Emily Anderson führte ein unbekanntes Doppelleben: Die Irin war nicht nur eine angesehene Sprachwissenschaftlerin. Sie war auch eine der erfolgreichsten Codebrecherinnen des 20. Jahrhunderts. Mit ihren Entschlüsselungen hatte sie erheblichen Einfluss auf den Verlauf des Zweiten Weltkriegs.
Oktober 1962: Zu Ehren der verstorbenen Emily Anderson findet eine Trauerfeier in einer Londoner Kirche statt. Die Holzbänke sind voll besetzt.
Mit den englischen Erstübersetzungen der Briefe von Mozart und Beethoven hat sich die Sprachwissenschaftlerin zu Lebzeiten einen Namen gemacht.
Davon abgesehen ist ihre berufliche Laufbahn als Beamtin wenig spektakulär verlaufen — scheinbar.
Denn nur wenige Anwesende wissen, dass Emily Anderson während des Zweiten Weltkriegs entscheidend zum Sieg der alliierten Truppen in Nordafrika beigetragen hat.
Emily Anderson wurde am 17. März 1891 in Galway in Irland geboren.
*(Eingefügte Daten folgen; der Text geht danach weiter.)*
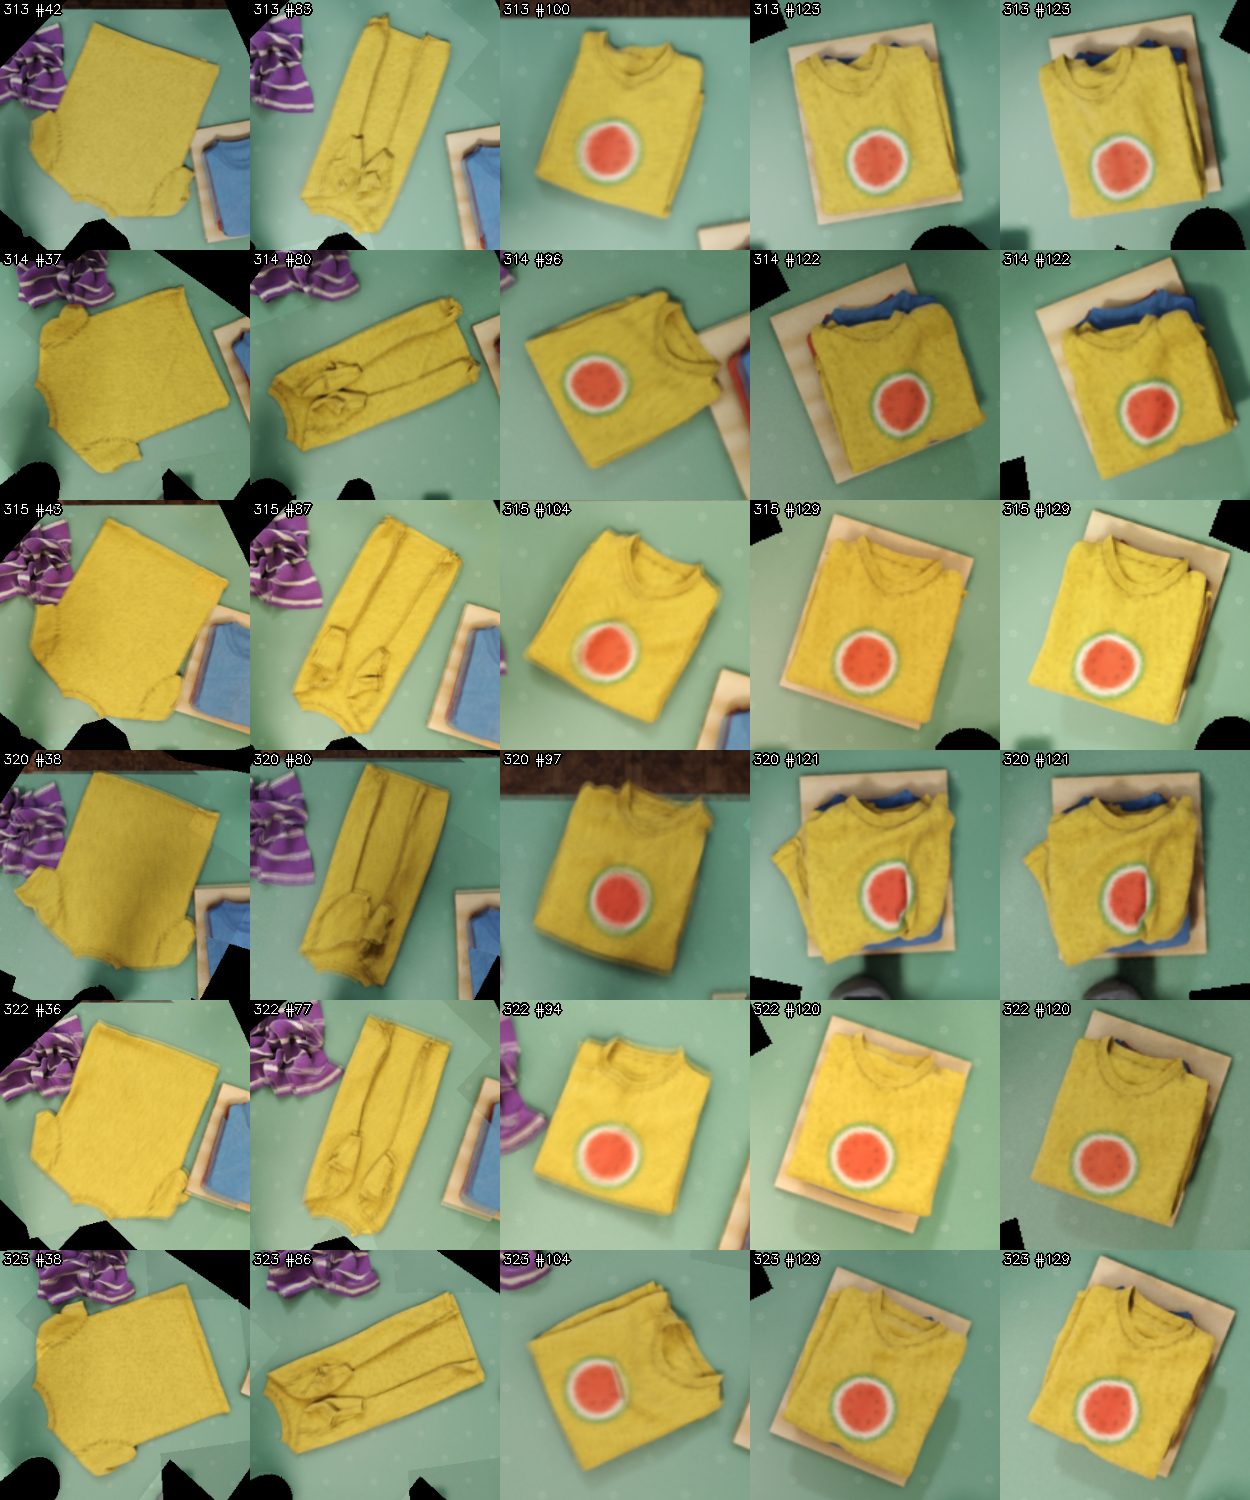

Die Tochter eines Universitätsrektors wuchs in behüteten Verhältnissen auf.
Nachdem sie ihr Studium der Sprachwissenschaften mit Bestnoten beendet hatte, verbrachte sie einige Zeit in Deutschland. Mit dem Ausbruch des Ersten Weltkriegs 1914 kehrte Emily nach Irland zurück.
Mit erst 26 Jahren erhielt sie eine Professur für Deutsch in ihrer Heimatstadt Galway.
Aufgrund ihrer hervorragenden Fremdsprachenkenntnisse — neben Englisch und Deutsch sprach sie Italienisch und Französisch — wurde der MI1(b) auf Emily aufmerksam.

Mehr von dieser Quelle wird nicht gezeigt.